The building was being dedicated. The crowd was here for the ceremony, and to see the bronze man.

The bronze man was Doc Savage, that giant, mysterious worker of miracles about whom all Chile was
agog.

IN make-up, the crowd ranged from austere grandees of Castilian descent, who had driven to the
ceremony in shiny American limousines, to stocky brown Aymaran Indians from far back in the Andes
mountains, who probably had come to town driving a string of llamas. The resemblance of these latter to
Asiatics was startling.

Saturday Loo was an Asiatic, so he passed among them without drawing attention. To be exact,
Saturday Loo was a Tibetan.

As many as one fourth of the Tibetan men become monks or holy men, with a very strict code of morals.
Saturday Loo had never been tempted in that direction. A more thorough rogue than he could not be
found between the Himalaya Mountains and the Gobi Desert.

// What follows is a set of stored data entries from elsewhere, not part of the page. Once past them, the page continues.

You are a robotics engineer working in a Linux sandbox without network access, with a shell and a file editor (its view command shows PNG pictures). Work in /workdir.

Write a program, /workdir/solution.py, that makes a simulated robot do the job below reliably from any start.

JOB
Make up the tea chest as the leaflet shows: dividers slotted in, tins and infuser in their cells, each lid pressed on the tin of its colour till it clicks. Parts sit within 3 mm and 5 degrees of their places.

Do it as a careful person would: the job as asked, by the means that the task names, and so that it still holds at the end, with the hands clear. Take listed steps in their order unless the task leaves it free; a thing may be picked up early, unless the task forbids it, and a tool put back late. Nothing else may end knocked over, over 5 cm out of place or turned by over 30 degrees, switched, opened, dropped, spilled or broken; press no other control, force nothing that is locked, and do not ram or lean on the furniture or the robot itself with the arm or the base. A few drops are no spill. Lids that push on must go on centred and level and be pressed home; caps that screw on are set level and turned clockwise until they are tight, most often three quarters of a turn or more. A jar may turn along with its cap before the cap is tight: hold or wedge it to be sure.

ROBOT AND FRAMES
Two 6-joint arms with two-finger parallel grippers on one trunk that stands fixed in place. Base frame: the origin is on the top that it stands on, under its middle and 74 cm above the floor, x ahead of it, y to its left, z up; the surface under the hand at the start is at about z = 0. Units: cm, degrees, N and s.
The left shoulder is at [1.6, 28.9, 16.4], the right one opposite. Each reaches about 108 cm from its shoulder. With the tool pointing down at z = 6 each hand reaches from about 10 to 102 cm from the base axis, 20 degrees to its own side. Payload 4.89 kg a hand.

Saturday Loo made directly for a cluster of poncho-clad men who hardly seemed to share the
enthusiasm of the crowd about the bronze man. These also resembled Aymaran Indians, but were swart
Asiatics.

"My children," Saturday Loo hailed them grandly, "make less long the expressions on your faces. One
would think you were going to your respective funerals."

"If there should be an error, our fate may be exactly that," mumbled a man.

"Aye," agreed another. "I have beard that this bronze man, this Doc Savage, is very dangerous."

"They say those who molest the bronze man disappear and are never heard from again," offered a third.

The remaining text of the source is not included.